Project Organization
- Are modules imported correctly (using appropriate aliases)?
- Are data imported/saved using relative paths?
- Does the README provide a good executive summary of the project?
- Is markdown formatting used appropriately to structure notebooks?
- Are there an appropriate amount of comments to support the code?
- Are files & directories organized correctly?
- Are there unnecessary files included?
- Do files and directories have well-structured, appropriate, consistent names?
- Is there a robust commit history?
Visualizations
- Are sufficient visualizations provided?
- Do plots accurately demonstrate valid relationships?
- Are plots labeled properly?
- Are plots interpreted appropriately?
- Are plots formatted and scaled appropriately for inclusion in a notebook-based technical report?
Python Syntax and Control Flow
- Is care taken to write human readable code?
- Is the code syntactically correct (no runtime errors)?
- Does the code generate desired results (logically correct)?
- Does the code follows general best practices and style guidelines?
- Are Pandas functions used appropriately?
- Are
sklearn
andNLTK
methods used appropriately?
Presentation
- Is the problem statement clearly presented?
- Does a strong narrative run through the presentation building toward a final conclusion?
- Are the conclusions/recommendations clearly stated?
- Is the level of technicality appropriate for the intended audience?
- Is the student substantially over or under time?
- Does the student appropriately pace their presentation?
- Does the student deliver their message with clarity and volume?
- Are appropriate visualizations generated for the intended audience?
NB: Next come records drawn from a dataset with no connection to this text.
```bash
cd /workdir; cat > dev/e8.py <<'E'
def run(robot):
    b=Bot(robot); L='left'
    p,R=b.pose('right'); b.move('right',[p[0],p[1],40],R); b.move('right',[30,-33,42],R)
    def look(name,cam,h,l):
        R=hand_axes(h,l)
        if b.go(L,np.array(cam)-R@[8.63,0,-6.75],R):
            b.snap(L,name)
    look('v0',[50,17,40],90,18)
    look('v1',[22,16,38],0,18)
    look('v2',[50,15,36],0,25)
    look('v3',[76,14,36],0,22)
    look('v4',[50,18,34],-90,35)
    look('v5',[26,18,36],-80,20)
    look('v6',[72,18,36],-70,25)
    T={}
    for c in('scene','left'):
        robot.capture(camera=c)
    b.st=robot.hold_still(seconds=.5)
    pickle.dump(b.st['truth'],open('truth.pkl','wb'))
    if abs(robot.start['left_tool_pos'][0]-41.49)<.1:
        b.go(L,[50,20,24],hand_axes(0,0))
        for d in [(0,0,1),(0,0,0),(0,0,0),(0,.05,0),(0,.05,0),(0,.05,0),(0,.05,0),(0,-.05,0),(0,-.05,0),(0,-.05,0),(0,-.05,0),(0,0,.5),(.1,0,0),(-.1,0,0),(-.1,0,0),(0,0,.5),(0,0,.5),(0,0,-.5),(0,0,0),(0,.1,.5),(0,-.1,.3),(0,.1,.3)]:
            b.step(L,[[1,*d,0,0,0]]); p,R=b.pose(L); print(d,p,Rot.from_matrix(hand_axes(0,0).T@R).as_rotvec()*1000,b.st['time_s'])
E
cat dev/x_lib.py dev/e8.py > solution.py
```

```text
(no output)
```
- Are visualizations necessary and useful for supporting conclusions/explaining findings?
This project covers three of the biggest concepts we cover in the class: Classification Modeling, Natural Language Processing and Data Wrangling/Acquisition.
Part 1 of the project focuses on Data wrangling/gathering/acquisition. This is a very important skill as not all the data you will need will be in clean CSVs or a single table in SQL. There is a good chance that wherever you land you will have to gather some data from some unstructured/semi-structured sources; when possible, requesting information from an API, but often scraping it because they don't have an API (or it's terribly documented).
Part 2 of the project focuses on Natural Language Processing and converting standard text data (like Titles and Comments) into a format that allows us to analyze it and use it in modeling.
Part 3 of the project focuses on Classification Modeling. Given that project 2 was a regression focused problem, we needed to give you a classification focused problem to practice the various models, means of assessment and preprocessing associated with classification.